Delicious Summer Squash Speedy Loaf Recipe

Craving a summer squash-tastic treat? This unbelievable Zucchini Bread Recipe with a twist of oregano, feta, and heaps of grated squash will satisfy your taste buds! To whip up this scrumptiousness, follow along with our straightforward guide!

Essential Tools: Before we dive in, make sure you've got a 9-by-5-inch loaf pan. These are usually available at cooking supply or big grocery stores.

Let's Get This Show On The Road: Feeling ambitious? Swap the loaf for a 12-well muffin pan and bake some savory muffins in no time! Oil your muffin wells, pop them in the oven at 350°F, and bake until a toothpick emerges clean, approximately 20 minutes. Allow the muffins to chill for 5 minutes before removing them from the pan and finishing cooling on a wire rack.

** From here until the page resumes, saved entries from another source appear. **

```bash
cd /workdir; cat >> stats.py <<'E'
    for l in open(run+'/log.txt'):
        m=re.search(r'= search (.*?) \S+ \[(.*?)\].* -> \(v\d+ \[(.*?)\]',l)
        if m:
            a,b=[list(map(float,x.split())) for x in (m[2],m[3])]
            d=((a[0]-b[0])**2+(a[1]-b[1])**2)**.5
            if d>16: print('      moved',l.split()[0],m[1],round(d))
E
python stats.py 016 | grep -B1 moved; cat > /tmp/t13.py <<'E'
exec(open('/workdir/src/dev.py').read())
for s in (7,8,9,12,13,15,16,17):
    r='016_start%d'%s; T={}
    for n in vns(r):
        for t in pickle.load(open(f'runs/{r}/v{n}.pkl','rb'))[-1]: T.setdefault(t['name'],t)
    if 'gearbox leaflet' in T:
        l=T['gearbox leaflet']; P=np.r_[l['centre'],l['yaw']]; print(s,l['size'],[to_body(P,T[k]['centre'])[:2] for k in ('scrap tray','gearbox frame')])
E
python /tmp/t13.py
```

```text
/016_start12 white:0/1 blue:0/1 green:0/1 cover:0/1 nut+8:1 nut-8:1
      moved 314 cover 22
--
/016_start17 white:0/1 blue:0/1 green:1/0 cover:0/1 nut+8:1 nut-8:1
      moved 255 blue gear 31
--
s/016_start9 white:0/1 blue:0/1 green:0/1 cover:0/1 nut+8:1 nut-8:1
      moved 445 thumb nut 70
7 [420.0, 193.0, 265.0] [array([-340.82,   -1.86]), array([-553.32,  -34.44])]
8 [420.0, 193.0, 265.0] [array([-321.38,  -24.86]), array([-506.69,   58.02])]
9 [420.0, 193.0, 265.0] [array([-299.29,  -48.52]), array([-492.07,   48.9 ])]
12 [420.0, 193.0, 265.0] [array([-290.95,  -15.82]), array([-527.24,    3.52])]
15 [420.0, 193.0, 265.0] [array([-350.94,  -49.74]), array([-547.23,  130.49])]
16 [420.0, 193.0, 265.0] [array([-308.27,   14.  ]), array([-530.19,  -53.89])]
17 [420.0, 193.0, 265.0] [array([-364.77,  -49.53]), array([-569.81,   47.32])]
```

And there you have it! This recipe graced our Summer Ingredients Photo Gallery.

** yields: 1 (9-inch) loaf** level: Easy** time**: 1 hr 10 mins, adding cooling time

Ingredients (12)

  • 1/4 cup olive oil, with extra for oiling the pan
  • 2 cups all-purpose flour
  • 1/4 cup finely ground yellow cornmeal
  • 2 teaspoons baking powder
  • 1 1/4 teaspoons dried oregano
  • 3/4 teaspoon fine salt
  • 1/2 teaspoon baking soda
  • 1/2 teaspoon freshly ground black pepper
  • 2 large eggs
  • 3/4 cup buttermilk
  • 2 cups grated summer squash (about 1 pound), such as round zucchini, pattypan, or crookneck
  • 2/3 cup finely crumbled feta cheese (3 ounces)

Instructions

  1. Warm up the oven to 350°F, positioning a rack in the middle. Coat a 9-by-5-inch loaf pan with olive oil and set it aside.
  2. Whisk together flour, cornmeal, baking powder, oregano, salt, baking soda, and pepper in a large bowl until evenly combined.
  3. In another large bowl, whisk eggs, buttermilk, and 1/4 cup olive oil until smooth. Using a rubber spatula, fold in the squash and feta until blended. Pour the squash mixture into the flour mixture and stir gently, taking care not to overmix (some stripes of flour are ok).
  4. Transfer the batter to the prepared loaf pan, pushing it into the corners and smoothing the top. Bake until the bread is golden brown all over, and a toothpick inserted into it comes out clean, about 60 to 65 minutes. Allow the pan to rest on a wire rack for 15 minutes, then flip the bread out onto the rack and let it cool for at least 15 minutes before serving.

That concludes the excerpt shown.